Pensiero unico: il Trentino, sempre e solo cattolico

Il leit-motiv delle agenzie culturali: il Trentino è sempre stato tutto conservatore e cattolico, disciplinatamente ossequiente a un potere lungimirante. Ma questo non è un dato storico, è una favola, anzi, una manipolazione. Per di più pericolosa, nell’attuale società interculturale. Chi la propaga, per quali motivi, chi dovrebbe opporsi e non lo fa.

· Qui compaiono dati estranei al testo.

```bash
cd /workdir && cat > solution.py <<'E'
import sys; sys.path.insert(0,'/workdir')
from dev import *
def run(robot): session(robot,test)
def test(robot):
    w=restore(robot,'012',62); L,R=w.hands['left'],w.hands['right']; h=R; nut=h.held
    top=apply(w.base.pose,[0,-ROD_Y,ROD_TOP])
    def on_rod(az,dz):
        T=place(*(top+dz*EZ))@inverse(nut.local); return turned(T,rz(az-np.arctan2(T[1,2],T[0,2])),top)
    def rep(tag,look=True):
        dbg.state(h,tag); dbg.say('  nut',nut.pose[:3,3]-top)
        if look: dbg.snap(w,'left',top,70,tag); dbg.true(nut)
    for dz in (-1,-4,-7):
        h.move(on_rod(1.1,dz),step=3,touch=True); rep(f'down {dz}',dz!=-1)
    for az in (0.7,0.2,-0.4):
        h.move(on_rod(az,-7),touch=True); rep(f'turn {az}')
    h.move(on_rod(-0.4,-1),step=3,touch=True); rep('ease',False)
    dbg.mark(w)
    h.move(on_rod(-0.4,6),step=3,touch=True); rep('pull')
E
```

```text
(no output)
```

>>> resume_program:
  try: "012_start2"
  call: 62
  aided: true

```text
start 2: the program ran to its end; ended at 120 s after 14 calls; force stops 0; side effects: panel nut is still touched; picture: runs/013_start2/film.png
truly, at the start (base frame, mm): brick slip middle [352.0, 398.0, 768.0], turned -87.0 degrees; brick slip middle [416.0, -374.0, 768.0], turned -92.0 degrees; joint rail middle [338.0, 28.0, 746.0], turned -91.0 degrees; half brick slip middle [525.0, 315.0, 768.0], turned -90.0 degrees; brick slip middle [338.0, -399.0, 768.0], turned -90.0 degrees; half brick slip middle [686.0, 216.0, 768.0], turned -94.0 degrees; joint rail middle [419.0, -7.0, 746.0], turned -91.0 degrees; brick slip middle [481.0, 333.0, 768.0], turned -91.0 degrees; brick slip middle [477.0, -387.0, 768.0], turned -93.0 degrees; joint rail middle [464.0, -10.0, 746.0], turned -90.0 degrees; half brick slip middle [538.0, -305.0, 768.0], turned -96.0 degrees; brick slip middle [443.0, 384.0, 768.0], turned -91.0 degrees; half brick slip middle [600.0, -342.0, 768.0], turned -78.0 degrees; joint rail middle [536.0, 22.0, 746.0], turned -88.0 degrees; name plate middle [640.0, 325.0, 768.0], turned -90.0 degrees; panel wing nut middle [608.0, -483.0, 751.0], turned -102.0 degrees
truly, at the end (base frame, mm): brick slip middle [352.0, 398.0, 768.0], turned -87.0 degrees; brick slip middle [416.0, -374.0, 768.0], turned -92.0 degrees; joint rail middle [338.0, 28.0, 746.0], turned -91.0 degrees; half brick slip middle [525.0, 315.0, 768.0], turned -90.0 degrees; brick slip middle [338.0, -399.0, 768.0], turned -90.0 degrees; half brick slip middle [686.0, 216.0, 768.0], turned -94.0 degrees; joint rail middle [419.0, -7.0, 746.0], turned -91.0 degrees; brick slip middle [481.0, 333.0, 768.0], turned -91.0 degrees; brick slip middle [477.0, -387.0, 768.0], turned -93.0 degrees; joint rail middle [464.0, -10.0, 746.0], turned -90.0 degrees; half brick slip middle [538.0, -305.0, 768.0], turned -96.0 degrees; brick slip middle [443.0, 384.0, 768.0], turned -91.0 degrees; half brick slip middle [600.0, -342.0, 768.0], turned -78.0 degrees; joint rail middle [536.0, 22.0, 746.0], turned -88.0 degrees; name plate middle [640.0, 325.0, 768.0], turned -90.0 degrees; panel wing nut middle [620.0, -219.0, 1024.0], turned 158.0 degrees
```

Abbiamo trovato francamente uggioso il modo in cui, da parte trentina, è stata rivisitata la figura di Alcide De Gasperi in occasione della ricorrenza dell’Accordo di Parigi. Una astorica santificazione, una melensa agiografia, sulla falsariga dello sceneggiato Tv di un anno e mezzo fa: ma lì era uno spettacolo, qui parlavano politici e studiosi.

Flaminio Piccoli

Non è stato un caso. Pur con qualche lodevole eccezione (su De Gasperi-Gruber una tavola rotonda del Museo Storico e un convegno dell’Itc, le due istituzioni non omologate) l’insieme della comunicazione culturale, peraltro ripresa acriticamente dalla stampa, porta costantemente a una conclusione: il Trentino è sempre stato (ed è ora) terra cattolica, la sua storia è quella della cultura cattolica, portata avanti dai cattolici e – recentemente – dai democristiani. Tutti gli altri – illuministi, liberali, laici, socialisti, fino agli extraparlamentari degli anni ‘70 – vengono depennati. Sono stati irrilevanti; anzi, non sono mai esistiti. Il Trentino è sempre stato una comunità coesa, moderata, stretta attorno ai sani principi base propugnati dalla Chiesa e dalle sue articolazioni politiche.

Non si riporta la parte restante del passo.